SECTION 3.14 Environmental Liability. There are no legal,
administrative, arbitral or other proceedings, claims, actions, causes of
action, private environmental investigations or remediation activities or
governmental investigations of any nature seeking to impose, or that could
reasonably result in the imposition, on the Company of any liability or
obligation arising under common law or under any local, state or federal
environmental statute, regulation or ordinance including, without limitation,
the Comprehensive Environmental Response, Compensation and Liability Act of
1980, as amended, pending or threatened against the Company, which liability or
obligation will, either individually or in the aggregate, have a Material
Adverse Effect on the Company. To the knowledge of the Company, there is no
reasonable basis for any such proceeding, claim, action or governmental
investigation that would impose any such liability or obligation on the Company.
The Company is not subject to any agreement, order, judgment, decree, letter or
memorandum by or with any Governmental Entity or third party imposing any
liability or obligation with respect to the foregoing that would reasonably be
expected to have, either individually or in the aggregate, a Material Adverse
Effect on the Company.
SECTION 3.15 Tax Matters. (a) The Company and each of its
Subsidiaries, and each affiliated combined or unitary group of which the Company
or any of its Subsidiaries is or has been a member, has timely filed all
federal, state, local and non-U.S. income and franchise Tax Returns (as
hereinafter defined) and all other material Tax Returns and reports required to
be filed by it or has timely filed requests for extensions of the filing
deadline on such Tax Returns. All such Tax Returns are complete and correct in
all material respects. The Company and each of its Subsidiaries has paid (or the
Company has paid on its Subsidiaries' behalf) all Taxes shown as due on such Tax
Returns for the periods covered by such Tax Returns and there are no other Taxes
due for which adequate reserves have not been established.

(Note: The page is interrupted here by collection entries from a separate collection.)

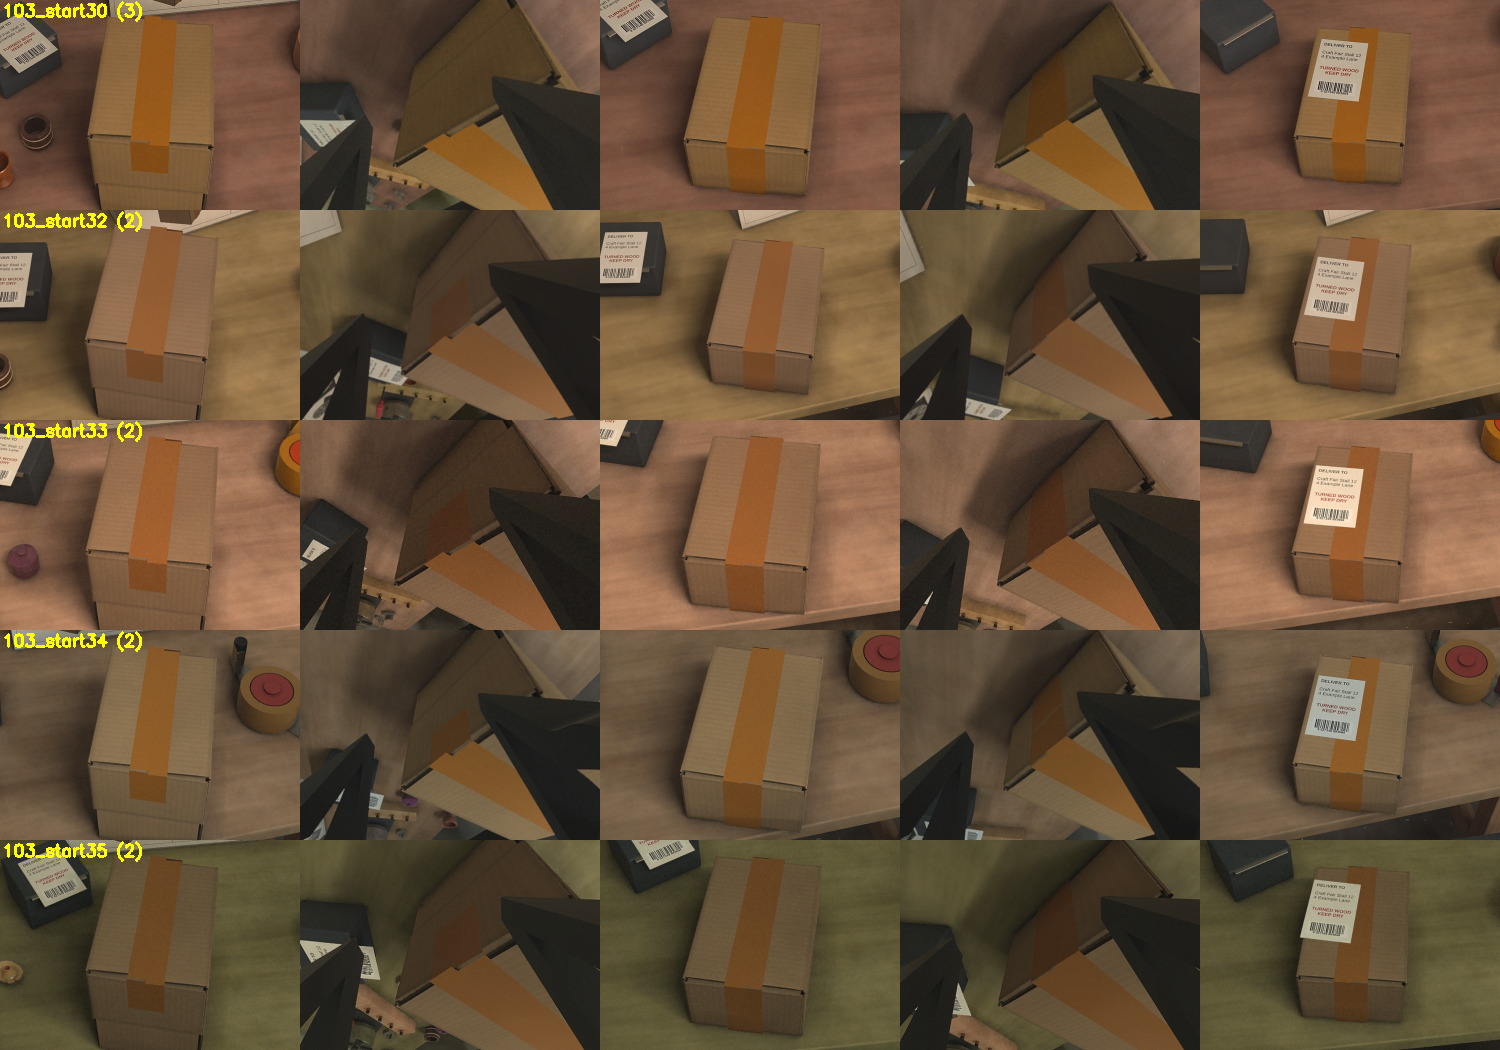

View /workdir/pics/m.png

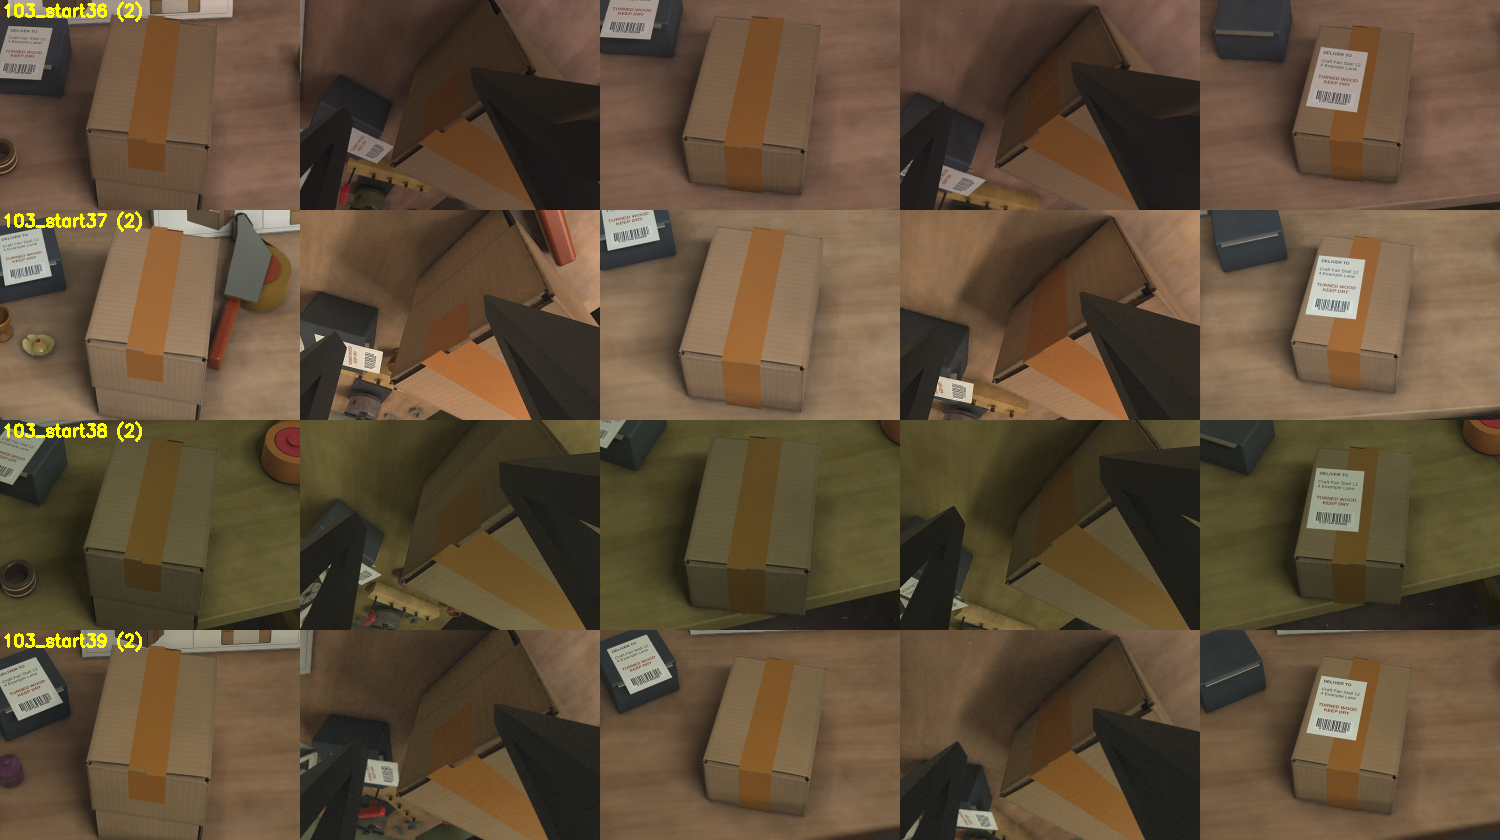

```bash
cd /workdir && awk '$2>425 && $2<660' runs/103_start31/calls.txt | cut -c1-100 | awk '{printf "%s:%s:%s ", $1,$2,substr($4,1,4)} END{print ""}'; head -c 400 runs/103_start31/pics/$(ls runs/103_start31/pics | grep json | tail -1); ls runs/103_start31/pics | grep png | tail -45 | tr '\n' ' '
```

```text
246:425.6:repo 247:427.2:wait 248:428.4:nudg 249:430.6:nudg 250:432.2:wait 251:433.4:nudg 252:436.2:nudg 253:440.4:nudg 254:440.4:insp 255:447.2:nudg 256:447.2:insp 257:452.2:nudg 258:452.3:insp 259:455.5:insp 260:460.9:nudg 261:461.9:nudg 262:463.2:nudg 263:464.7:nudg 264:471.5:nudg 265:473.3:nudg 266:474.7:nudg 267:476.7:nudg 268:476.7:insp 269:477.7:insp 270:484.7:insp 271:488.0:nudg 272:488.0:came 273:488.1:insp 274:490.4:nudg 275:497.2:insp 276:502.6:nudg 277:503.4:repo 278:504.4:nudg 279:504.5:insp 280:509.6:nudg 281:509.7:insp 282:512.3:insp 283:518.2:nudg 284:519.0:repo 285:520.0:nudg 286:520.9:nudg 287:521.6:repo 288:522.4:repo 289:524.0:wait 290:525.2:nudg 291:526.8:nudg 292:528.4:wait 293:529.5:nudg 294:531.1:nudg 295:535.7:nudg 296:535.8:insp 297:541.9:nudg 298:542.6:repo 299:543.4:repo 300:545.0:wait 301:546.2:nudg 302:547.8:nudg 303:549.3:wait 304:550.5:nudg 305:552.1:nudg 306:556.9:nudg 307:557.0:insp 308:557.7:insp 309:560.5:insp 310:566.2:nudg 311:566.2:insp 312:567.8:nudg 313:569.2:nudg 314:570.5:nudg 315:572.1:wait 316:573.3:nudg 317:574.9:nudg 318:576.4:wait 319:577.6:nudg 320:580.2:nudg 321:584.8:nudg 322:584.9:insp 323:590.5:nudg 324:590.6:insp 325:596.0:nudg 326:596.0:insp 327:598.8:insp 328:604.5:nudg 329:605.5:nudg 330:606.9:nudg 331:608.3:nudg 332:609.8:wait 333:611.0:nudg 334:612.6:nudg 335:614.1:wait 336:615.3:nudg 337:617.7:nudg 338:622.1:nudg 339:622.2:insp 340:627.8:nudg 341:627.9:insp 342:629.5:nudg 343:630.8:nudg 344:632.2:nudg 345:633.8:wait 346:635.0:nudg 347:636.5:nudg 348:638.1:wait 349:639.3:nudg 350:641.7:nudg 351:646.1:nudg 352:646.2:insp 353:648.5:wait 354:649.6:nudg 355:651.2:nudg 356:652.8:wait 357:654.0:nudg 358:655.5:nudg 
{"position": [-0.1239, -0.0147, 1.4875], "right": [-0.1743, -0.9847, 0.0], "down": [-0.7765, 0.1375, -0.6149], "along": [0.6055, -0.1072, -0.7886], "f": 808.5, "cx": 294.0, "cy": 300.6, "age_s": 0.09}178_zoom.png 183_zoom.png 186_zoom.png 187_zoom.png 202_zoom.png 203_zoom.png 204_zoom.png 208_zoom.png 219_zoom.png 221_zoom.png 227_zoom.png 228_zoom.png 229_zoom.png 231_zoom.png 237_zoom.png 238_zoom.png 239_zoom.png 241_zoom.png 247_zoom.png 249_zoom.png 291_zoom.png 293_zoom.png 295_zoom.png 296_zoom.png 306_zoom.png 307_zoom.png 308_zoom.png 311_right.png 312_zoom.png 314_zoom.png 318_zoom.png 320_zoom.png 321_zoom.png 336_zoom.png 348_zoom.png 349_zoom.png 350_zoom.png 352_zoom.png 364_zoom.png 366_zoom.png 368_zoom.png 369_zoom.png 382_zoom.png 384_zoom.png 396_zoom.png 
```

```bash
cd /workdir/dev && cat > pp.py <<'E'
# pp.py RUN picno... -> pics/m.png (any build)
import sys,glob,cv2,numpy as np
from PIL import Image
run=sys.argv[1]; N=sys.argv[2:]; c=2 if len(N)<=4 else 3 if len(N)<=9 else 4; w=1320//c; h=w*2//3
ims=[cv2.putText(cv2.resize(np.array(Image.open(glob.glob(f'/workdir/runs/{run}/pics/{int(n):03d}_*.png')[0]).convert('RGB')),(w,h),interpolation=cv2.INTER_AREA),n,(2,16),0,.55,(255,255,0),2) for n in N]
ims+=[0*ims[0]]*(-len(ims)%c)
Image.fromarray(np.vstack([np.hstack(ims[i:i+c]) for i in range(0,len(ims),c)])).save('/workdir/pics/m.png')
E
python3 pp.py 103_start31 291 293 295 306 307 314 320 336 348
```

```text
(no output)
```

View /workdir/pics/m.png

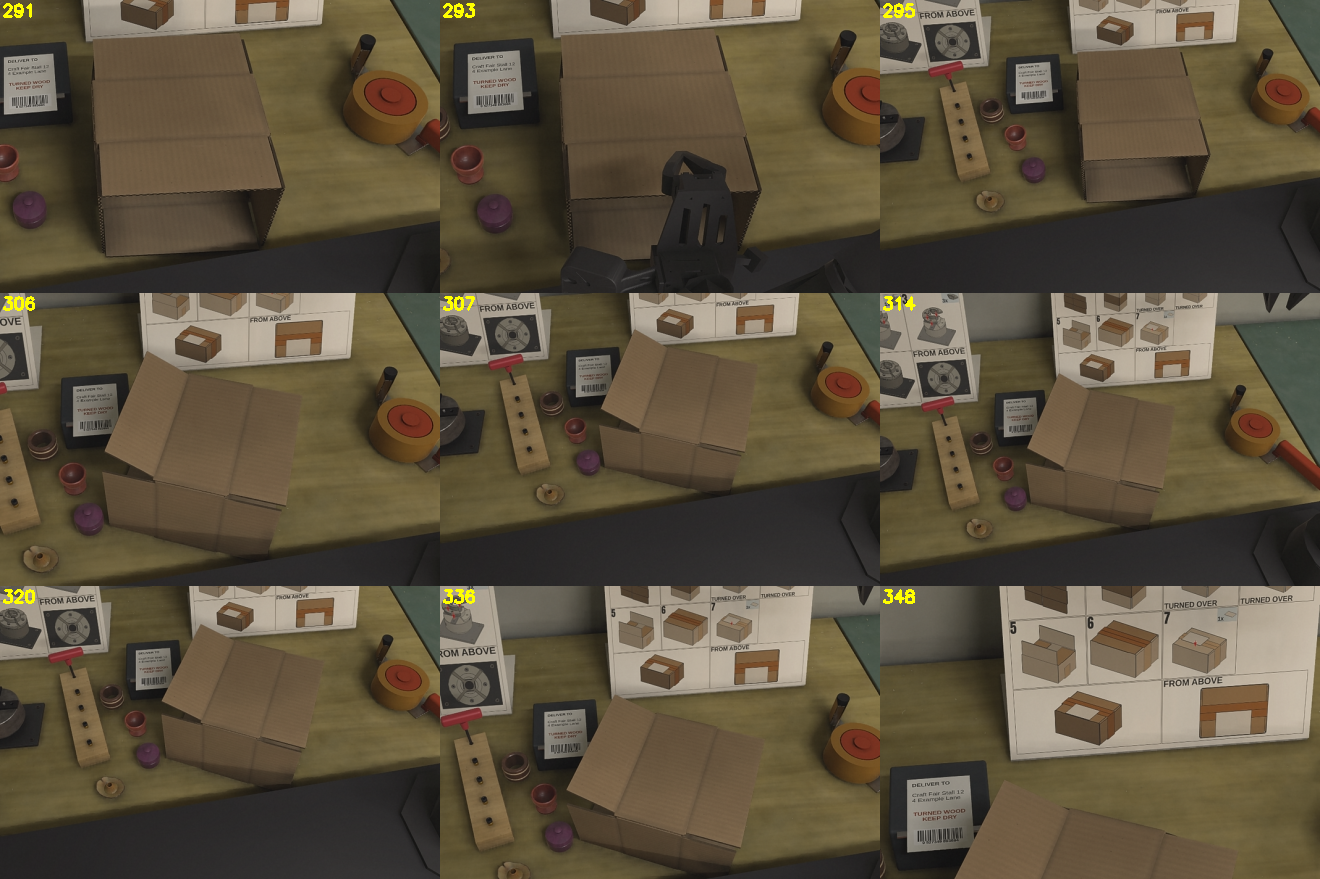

(b) The Company is a "bank" as defined in Section 581 of the
Code.
(c) No deficiencies for any Taxes have been proposed, asserted
or assessed against the Company or any of its Subsidiaries that have not been
fully paid or adequately provided for in the appropriate financial statements of
the Company and its Subsidiaries, no requests for waivers of the time to assess
any Taxes are pending, and no power of attorney with respect to any Taxes has
been executed or filed with any taxing authority.
17
(d) No material liens for Taxes exist with respect to any
assets or properties of the Company or any of its Subsidiaries, except for
statutory liens for Taxes not yet due.
(e) None of the Company or any of its Subsidiaries is a party
to or is bound by any Tax sharing agreement, Tax indemnity obligation or similar
agreement, arrangement or practice with respect to Taxes (including any advance
pricing agreement, closing agreement or other agreement relating to Taxes with
any taxing authority).
(f) The Company and its Subsidiaries have complied in all
material respects with all applicable Laws relating to the payment and
withholding of Taxes and has duly and timely withheld from employee salaries,
wages and other compensation and has paid to the appropriate taxing authorities
all material amounts required to be so withheld and paid over for all periods
under all applicable laws.
(g) No material federal, state, local or non-U.S. audits or
other administrative proceedings or court proceedings are presently pending with
regard to any federal, state, local or non-U.S. income or franchise Taxes or
material other federal, state, local or non-U.S. Taxes or Tax Returns of the
Company or its Subsidiaries and neither the Company nor any of its Subsidiaries
has received a written notice of any pending audit or proceeding. No material
issues relating to Taxes have been raised in writing by the relevant taxing
authority during any presently pending audit or examination.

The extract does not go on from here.